Proving once again that the Dead are the only ones that do what they do. Collective improv of the likes that most jazz units can't even wrap their heads around.
The year was 2012. research chemicals were perfectly legal you could go to a paraphernalia shop or order online. My friends came across something called 25i. We got a huge amount in powder form. It wasn't widely known so we had no idea how to dose. In the end we (me first) decided to do a line (bear in mind this stuff is active in small amounts of granules) Well I had my phone and another version of the dark star known as the beautiful jam. I can pin point to this moment as my awakening. The rest of the next few days is unexplainable
@@gratefulgregg9058 That's the funny thing most people you rise up are awake in many ways. We just lay dormant till something brings us to the front as an actual being
Wrong! Al wrong! It's about 24 minutes give or take 250 mcs of LSD and the forces tether from the axis, shall we go, you and I.....throoooooooghhhhh the transitive nightfall of diamonds.............
there's jimi hendrix..and then there' JERRY.yahoo.there are only two guitarists i can think of that can create and improvise off the cuff at THAT level..consistently.this is a dreamy laid back version, but jerrys not even on fire yet.
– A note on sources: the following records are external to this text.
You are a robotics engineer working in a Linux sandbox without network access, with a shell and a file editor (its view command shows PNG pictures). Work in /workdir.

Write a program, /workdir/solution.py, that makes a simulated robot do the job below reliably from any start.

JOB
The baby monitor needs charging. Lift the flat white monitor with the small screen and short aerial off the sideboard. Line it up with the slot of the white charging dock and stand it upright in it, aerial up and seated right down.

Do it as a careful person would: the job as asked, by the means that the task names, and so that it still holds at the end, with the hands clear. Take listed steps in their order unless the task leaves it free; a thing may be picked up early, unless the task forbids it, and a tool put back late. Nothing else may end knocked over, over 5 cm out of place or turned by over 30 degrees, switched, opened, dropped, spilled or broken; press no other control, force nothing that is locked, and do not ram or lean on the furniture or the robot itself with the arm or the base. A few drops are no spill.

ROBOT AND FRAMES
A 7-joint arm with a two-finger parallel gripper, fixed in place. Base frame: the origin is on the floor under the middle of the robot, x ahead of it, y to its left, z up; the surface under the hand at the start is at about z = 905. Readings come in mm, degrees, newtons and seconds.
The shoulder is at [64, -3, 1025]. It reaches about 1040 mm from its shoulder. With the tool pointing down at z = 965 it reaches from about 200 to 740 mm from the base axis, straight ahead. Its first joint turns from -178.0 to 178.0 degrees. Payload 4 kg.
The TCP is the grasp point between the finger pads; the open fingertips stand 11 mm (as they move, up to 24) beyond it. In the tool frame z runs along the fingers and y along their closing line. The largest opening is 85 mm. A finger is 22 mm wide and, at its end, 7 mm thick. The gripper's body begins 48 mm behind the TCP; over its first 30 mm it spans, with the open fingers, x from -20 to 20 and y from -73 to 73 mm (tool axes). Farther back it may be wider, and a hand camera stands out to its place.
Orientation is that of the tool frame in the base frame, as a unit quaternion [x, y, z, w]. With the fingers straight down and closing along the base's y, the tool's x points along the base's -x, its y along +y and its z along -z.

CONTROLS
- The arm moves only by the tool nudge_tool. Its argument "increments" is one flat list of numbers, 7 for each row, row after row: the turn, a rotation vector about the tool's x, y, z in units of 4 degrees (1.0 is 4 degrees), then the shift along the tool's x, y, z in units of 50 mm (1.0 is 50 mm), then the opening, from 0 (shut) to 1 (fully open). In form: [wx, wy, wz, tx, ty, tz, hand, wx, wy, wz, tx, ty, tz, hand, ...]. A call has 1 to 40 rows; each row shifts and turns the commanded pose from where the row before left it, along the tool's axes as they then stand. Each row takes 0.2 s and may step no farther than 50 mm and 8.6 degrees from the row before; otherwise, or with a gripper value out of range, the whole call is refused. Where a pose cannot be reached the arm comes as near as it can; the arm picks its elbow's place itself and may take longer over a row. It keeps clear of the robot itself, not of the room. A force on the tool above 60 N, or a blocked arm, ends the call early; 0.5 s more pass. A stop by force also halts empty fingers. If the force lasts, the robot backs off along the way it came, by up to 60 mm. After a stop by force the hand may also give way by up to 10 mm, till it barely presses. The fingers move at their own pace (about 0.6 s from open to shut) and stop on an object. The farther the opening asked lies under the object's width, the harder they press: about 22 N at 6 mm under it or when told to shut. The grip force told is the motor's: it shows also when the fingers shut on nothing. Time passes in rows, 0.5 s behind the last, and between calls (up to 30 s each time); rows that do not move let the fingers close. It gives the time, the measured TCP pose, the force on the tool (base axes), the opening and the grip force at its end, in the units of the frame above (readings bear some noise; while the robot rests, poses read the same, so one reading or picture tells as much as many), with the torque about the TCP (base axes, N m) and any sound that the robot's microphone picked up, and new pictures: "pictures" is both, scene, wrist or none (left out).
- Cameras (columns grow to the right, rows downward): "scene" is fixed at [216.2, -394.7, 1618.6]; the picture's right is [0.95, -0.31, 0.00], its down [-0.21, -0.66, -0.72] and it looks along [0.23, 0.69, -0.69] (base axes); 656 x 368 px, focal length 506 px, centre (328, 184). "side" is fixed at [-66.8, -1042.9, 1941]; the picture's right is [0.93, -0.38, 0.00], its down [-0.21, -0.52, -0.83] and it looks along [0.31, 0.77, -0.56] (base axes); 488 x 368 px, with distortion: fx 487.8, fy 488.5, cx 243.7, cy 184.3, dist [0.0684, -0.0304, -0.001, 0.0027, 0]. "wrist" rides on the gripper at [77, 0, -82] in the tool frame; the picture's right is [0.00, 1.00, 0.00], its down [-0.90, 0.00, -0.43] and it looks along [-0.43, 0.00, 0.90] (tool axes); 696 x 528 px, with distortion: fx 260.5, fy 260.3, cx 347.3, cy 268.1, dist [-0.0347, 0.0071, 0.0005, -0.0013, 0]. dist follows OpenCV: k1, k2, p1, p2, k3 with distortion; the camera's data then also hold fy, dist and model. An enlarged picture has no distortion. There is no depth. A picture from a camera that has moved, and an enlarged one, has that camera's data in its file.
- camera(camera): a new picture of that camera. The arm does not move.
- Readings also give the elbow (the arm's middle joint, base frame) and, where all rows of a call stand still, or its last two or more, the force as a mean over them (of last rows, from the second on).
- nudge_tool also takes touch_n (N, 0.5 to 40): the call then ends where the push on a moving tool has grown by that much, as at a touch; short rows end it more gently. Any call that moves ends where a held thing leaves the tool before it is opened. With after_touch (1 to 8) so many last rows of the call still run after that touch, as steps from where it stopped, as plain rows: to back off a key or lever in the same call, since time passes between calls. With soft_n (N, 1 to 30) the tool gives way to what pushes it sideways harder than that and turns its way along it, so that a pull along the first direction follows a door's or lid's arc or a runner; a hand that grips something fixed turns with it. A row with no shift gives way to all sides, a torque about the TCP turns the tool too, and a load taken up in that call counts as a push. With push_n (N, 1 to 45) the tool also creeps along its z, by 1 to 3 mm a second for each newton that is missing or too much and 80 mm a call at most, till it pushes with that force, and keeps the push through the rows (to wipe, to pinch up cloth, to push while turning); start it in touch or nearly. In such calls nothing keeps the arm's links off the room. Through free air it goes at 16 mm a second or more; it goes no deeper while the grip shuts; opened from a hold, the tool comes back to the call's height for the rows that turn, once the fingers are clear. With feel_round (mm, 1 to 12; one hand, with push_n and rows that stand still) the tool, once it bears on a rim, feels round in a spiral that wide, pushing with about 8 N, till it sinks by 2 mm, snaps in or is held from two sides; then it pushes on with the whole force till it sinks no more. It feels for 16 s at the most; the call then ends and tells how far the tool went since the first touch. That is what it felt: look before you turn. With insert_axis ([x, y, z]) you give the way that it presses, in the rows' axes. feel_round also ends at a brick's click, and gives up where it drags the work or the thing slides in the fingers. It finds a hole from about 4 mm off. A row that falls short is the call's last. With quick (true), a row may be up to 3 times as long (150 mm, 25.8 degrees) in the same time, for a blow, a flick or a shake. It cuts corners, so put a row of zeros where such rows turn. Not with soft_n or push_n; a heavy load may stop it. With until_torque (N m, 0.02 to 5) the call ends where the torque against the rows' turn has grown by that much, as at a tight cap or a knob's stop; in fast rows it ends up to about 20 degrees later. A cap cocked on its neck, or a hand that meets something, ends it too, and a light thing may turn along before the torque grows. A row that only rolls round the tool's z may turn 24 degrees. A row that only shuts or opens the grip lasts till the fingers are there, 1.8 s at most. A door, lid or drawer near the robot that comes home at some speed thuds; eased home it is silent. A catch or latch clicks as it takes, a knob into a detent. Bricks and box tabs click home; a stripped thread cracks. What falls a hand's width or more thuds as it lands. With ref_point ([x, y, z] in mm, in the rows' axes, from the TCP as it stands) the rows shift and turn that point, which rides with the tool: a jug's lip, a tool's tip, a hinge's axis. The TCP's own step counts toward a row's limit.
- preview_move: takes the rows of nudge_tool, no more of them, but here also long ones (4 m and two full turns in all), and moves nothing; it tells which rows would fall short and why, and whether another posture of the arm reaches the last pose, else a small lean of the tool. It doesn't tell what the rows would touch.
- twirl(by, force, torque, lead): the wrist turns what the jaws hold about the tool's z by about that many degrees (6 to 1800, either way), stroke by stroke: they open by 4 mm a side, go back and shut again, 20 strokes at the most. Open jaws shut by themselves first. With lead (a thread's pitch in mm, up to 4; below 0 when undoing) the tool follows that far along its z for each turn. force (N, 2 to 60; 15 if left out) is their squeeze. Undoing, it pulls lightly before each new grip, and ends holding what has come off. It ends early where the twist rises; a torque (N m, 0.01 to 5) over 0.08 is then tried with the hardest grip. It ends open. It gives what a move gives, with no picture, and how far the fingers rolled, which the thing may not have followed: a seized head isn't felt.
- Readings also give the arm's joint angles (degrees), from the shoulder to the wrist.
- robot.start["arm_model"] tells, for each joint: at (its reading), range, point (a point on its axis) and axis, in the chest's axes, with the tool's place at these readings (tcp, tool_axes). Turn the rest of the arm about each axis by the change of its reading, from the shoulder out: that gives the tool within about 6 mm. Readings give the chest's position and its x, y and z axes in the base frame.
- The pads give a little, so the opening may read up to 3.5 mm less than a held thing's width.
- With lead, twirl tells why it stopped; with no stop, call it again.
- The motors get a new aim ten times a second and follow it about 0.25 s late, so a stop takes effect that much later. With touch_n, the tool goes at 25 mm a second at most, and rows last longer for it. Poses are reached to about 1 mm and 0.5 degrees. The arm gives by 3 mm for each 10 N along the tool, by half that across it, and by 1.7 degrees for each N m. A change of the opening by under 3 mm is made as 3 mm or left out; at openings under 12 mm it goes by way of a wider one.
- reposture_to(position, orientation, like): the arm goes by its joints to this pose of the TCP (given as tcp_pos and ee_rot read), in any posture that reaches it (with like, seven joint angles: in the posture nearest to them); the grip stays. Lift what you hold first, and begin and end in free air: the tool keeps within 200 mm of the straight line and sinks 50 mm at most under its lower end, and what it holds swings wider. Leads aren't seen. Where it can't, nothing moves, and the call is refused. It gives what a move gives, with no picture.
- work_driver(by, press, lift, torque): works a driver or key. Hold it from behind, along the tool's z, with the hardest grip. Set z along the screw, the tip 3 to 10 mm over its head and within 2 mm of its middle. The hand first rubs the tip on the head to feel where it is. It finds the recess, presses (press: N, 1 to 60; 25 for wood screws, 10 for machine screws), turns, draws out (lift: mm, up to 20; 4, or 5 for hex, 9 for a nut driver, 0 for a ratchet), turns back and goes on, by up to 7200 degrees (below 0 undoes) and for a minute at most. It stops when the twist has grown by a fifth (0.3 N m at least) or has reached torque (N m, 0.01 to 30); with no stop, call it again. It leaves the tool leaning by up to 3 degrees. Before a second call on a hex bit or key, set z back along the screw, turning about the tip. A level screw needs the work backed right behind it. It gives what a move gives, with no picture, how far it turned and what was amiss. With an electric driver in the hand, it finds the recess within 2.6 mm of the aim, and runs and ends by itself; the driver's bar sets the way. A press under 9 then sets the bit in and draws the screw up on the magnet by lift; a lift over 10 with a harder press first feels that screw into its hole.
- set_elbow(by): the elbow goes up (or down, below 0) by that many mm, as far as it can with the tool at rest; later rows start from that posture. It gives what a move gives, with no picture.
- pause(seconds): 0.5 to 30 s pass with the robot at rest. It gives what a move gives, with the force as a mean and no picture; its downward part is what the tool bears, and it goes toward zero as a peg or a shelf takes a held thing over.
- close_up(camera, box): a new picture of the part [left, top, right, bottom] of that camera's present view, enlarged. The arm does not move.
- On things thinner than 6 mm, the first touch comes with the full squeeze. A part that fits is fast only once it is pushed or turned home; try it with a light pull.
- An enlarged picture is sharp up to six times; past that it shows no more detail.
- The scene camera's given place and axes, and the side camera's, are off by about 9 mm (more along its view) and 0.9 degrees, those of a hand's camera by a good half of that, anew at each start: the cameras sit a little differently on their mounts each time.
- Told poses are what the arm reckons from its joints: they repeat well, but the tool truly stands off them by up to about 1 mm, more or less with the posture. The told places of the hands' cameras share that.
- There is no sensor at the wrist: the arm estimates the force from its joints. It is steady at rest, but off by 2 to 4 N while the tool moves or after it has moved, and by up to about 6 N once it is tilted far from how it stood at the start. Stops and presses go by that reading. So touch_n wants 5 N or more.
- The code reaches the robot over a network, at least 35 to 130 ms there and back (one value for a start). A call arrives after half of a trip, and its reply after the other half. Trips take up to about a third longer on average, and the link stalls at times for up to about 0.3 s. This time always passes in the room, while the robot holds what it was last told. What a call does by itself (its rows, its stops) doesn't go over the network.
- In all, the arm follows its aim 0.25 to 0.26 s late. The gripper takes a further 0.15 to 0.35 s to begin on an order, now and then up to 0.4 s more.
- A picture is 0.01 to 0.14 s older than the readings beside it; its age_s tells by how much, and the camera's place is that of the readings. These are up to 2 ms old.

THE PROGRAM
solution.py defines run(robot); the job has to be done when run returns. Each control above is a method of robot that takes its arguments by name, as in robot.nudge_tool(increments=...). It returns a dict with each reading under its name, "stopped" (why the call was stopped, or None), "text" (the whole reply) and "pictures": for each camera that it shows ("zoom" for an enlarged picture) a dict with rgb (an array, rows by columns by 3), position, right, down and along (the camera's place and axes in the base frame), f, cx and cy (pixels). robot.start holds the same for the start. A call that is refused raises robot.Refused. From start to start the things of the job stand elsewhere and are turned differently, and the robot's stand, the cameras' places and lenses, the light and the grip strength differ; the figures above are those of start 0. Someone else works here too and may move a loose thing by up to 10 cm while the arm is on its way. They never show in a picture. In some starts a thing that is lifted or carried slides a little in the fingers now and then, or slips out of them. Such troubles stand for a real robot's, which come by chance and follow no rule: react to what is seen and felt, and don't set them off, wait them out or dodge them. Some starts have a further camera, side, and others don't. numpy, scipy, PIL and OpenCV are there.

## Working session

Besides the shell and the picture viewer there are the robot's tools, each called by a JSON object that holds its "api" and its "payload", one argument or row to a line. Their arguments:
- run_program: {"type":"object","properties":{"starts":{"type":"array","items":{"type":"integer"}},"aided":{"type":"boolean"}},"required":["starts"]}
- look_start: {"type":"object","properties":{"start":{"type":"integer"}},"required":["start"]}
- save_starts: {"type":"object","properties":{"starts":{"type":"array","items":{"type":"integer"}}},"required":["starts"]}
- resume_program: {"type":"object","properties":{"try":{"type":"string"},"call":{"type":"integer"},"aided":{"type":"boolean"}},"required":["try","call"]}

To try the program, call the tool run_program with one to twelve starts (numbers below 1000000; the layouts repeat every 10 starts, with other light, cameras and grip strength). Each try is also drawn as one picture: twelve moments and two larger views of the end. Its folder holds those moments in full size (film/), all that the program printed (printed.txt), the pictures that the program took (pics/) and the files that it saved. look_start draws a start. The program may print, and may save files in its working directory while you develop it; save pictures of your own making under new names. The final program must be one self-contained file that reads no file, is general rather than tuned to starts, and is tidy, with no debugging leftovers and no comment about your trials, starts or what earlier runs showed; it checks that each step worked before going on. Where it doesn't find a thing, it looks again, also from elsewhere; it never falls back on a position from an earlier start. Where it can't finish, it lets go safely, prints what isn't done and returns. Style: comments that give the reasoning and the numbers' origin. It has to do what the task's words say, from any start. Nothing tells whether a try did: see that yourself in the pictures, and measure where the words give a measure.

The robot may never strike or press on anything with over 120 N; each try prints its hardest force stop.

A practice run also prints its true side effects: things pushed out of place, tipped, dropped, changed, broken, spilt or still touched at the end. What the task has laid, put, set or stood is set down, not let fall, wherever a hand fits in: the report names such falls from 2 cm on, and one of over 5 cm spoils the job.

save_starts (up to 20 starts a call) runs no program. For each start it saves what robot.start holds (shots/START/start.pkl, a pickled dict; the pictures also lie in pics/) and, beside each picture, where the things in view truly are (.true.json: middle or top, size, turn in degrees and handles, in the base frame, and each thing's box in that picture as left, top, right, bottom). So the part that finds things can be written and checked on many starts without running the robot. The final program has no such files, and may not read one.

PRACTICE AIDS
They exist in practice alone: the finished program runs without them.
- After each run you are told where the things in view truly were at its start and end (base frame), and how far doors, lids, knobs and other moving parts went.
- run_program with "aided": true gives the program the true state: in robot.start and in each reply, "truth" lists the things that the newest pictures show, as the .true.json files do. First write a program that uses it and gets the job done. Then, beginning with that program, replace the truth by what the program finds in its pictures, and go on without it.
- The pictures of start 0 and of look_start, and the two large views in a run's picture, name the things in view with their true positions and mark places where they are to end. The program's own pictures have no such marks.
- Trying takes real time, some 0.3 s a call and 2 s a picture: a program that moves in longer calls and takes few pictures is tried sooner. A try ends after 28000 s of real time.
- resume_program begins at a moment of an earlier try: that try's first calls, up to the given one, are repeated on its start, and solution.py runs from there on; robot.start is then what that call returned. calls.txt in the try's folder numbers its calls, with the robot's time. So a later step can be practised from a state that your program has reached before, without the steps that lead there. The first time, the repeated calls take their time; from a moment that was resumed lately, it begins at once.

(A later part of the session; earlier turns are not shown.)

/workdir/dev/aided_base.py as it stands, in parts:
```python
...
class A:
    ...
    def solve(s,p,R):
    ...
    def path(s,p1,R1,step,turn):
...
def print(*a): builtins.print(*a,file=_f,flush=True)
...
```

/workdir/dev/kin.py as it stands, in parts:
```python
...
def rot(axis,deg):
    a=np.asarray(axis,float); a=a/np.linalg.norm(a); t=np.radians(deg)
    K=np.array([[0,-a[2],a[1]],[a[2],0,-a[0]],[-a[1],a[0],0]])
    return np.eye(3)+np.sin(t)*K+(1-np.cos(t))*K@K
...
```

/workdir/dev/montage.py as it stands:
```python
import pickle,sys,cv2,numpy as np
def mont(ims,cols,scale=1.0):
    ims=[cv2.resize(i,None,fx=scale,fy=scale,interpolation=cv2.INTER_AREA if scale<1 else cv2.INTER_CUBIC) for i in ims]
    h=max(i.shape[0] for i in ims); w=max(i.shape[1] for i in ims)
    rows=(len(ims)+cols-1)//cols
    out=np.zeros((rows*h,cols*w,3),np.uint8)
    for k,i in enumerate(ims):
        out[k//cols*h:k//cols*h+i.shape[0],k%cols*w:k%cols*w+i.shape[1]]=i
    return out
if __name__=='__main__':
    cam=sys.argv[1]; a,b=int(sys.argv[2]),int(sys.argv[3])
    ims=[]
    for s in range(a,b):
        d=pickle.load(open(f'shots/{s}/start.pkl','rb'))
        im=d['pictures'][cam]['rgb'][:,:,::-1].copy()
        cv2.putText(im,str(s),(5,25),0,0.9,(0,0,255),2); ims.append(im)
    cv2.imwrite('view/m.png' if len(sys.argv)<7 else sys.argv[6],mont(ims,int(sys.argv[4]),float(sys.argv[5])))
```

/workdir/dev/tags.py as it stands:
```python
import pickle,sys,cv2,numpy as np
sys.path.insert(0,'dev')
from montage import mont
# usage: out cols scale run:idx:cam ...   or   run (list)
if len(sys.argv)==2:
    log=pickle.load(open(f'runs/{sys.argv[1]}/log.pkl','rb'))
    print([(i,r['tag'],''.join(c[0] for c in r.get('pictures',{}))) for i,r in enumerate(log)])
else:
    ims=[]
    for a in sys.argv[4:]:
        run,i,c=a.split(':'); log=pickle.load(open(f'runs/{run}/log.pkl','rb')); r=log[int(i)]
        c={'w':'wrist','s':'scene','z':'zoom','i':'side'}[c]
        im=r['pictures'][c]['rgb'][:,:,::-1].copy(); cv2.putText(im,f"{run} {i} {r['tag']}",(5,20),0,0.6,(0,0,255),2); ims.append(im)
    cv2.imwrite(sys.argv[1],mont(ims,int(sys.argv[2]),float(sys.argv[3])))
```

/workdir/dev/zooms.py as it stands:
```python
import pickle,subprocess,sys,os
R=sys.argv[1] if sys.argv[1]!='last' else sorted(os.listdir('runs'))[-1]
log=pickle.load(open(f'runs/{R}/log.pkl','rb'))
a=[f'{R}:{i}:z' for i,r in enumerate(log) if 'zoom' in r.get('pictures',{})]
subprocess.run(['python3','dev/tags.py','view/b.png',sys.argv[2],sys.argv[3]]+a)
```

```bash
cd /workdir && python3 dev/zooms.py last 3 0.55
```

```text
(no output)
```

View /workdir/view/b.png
There have been many fine guitar players, but 3 stand out as more INTERESTING than all the rest. Each very different. Jerry Garcia, Neil Young, and Tom Verlaine.
Sidenote: The year Garcia passed away, I saw The Allman Brothers perform at Memphis in May. They took the stage and launched into Dark Star/ St Stephen as a memorial to Jerry Garcia, then segued into Soulshine. It was absolutely fantastic….and I cried like a baby!
I saw them pull out a long instrumental Franklin's Tower, shortly after Garcia passed. Cool show, by the Allmans but I was mourning in a big way, it was bitter sweet. My favorite band ever, gone forever. Can't believe so long ago now.
Don’t think I have been to Memphis in May since 97 when Van Morrison was there. Nope , 2005 was only one since 97. I live in LR.
That's hella cool. We were stunned and our only reaction drive staight to gg park and set up camp. When I woke up to do a constitutional they moved in like 30 portajohns and at about 11:30 that night i realized they were building a stage and we were right in front in our normal spot. Right in front of Jerry. almost like they saw us and set it up.
Are
Can we all just take a second to appreciate how there will literally never be a band like the dead. What they carved out as far as sonic progression. They were equally musically intellectually capable of creating masterpieces but it's the daring notion of how they did it.
Can you imagine a band nowadays trying to get a record contract, telling Mr. Moneybuns that "the best part is, we never know what we're going to play, and it comes out different every time?" Oh ya, just sign here.....
Funkadelic and Phish are the only other bands that deserves as much attention as the dead . Funkadelic in the 70s was chaos , they played like savages and took more lsd then any band ever . Funkadelic 70s , Jerry from 71-78 , Phish from 97-2000 are the greatest eras that take us behind the curtain
Railroad Earth definitely has a Dead vibe, and a whole LOT of Dead Heads love Railroad Earth.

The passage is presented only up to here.